Ограничением для этого исследования является то, что он полагался на два маркера поверхности preadipocyte. Другие поверхностные маркеры preadipocyte приверженности и различийБыли выявлены инициации, такие как Zfp423, Sca1 и CD24, ^{20 , 21} . Эти маркеры могут точно идентифицировать выделенные клетки-предшественники адипоцитов конкретных фенотипов; Однако используемые здесь поверхностные маркеры были выбраны, поскольку клетки, экспрессирующие эти маркеры, обладают способностью индуцировать как коричневые, так и белые фенотипы ^{20 , 21} . Другим ограничением этого исследования было выборочное использование факторов роста в культуре APC. Другие коктейли фактора роста были эффективны при индукции адипогенеза ²² . Клеточная культура в этом исследовании также была ограничена тем фактом, что вся культура была выполнена в двухмерных культуральных планшетах. Хотя это норма культуры, клетки in vivo не размножаются таким образом. Культивирование в трехмерных средах может позволить дальнейшую гипертрофию и гиперплазию, поскольку она реплицирует естественную форму жировой стRucture ²³ .

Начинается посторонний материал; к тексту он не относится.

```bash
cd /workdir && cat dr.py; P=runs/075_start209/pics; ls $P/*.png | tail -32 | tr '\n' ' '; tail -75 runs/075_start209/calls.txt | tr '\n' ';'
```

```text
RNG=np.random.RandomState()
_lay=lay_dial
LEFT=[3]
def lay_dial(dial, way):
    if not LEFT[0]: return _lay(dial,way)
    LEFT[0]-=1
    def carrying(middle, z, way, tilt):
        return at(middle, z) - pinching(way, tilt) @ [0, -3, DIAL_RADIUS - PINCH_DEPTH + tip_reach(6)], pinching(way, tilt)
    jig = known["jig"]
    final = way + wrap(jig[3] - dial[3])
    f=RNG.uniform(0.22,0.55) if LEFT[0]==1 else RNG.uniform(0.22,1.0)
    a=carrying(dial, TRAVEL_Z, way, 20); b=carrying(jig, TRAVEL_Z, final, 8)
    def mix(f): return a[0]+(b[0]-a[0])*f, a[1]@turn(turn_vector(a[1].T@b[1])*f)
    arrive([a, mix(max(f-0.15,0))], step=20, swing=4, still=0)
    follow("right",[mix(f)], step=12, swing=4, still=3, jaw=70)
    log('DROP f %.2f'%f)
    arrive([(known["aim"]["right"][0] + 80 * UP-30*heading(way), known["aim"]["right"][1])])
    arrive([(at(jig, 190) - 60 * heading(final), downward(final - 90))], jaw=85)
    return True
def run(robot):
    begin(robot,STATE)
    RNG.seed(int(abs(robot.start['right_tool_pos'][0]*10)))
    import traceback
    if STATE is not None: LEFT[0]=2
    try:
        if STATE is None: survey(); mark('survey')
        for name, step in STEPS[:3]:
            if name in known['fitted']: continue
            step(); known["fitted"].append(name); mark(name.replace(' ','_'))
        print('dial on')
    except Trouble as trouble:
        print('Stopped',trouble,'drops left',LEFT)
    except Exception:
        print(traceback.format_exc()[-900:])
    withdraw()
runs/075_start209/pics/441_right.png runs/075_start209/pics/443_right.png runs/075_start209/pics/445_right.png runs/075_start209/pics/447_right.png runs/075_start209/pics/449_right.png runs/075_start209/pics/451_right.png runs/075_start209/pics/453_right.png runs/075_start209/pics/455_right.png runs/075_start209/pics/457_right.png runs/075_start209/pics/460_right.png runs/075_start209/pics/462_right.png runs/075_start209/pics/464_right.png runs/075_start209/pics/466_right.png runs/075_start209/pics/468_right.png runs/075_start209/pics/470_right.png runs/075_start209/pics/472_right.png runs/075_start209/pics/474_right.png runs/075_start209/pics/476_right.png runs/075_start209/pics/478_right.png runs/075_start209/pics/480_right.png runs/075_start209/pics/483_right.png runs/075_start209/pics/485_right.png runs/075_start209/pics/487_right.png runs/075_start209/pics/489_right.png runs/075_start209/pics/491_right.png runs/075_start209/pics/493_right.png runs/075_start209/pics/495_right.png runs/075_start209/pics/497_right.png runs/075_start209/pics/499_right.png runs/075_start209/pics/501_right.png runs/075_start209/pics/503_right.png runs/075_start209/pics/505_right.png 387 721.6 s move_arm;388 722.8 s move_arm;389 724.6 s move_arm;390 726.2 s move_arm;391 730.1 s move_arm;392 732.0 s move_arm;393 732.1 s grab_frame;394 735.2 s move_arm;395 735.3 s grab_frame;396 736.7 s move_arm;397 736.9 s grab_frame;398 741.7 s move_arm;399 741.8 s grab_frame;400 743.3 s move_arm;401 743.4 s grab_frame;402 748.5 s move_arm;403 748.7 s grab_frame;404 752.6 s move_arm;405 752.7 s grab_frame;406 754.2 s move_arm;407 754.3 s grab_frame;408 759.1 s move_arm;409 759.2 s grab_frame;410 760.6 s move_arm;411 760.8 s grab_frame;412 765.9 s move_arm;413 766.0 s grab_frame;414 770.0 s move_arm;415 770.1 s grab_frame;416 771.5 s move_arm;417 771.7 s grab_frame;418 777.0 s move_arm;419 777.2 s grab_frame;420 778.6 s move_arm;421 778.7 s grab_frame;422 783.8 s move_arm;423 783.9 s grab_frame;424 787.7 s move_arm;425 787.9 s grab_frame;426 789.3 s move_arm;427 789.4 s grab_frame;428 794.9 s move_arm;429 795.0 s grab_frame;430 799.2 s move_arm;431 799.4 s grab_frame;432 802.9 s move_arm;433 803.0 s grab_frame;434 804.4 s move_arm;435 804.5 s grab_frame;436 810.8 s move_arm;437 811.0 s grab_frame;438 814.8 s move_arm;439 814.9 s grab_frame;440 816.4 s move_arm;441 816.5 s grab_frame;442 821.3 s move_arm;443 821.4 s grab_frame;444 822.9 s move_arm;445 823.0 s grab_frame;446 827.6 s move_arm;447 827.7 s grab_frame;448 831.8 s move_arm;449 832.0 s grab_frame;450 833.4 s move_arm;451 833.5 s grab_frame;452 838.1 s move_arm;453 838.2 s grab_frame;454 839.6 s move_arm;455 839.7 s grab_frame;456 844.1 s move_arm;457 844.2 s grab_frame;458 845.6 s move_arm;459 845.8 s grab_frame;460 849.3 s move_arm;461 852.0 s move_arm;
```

Из-за практичности и эффективности использования MCS этот протокол идеально подходит для изоляции APC, а также других типов ячеек в PVAT. Эта процедура также обеспечивает более эффективный способ индуцировать дифференциацию в культурах преадипоцитов. Минимальные затраты, оборудование и необходимое обучение позволяют использовать этот метод в любой лаборатории, желающей изолировать клетки на основе определенных поверхностных маркеров. Будущие приложения могут позволить изолировать другие популяции клеток или использовать более конкретные клеточные маркеры. Использование коктейлей фактора роста в приверженности клеткам может быть полезно при активации стволовых клеток

Авторам нечего раскрывать.

Лаборатории Контрераса и Ватта и доктора Уильяма Рафаэля. Эти эксперименты поддерживали NHLBI F31 HL128035-01 (стандартизация протокола пищеварения), NHLBI 5R01HL117847-02 и 2P01HL070687-11A1 (животные) и NHLBI 5R01HL117847-02 (выделение клеток и культура).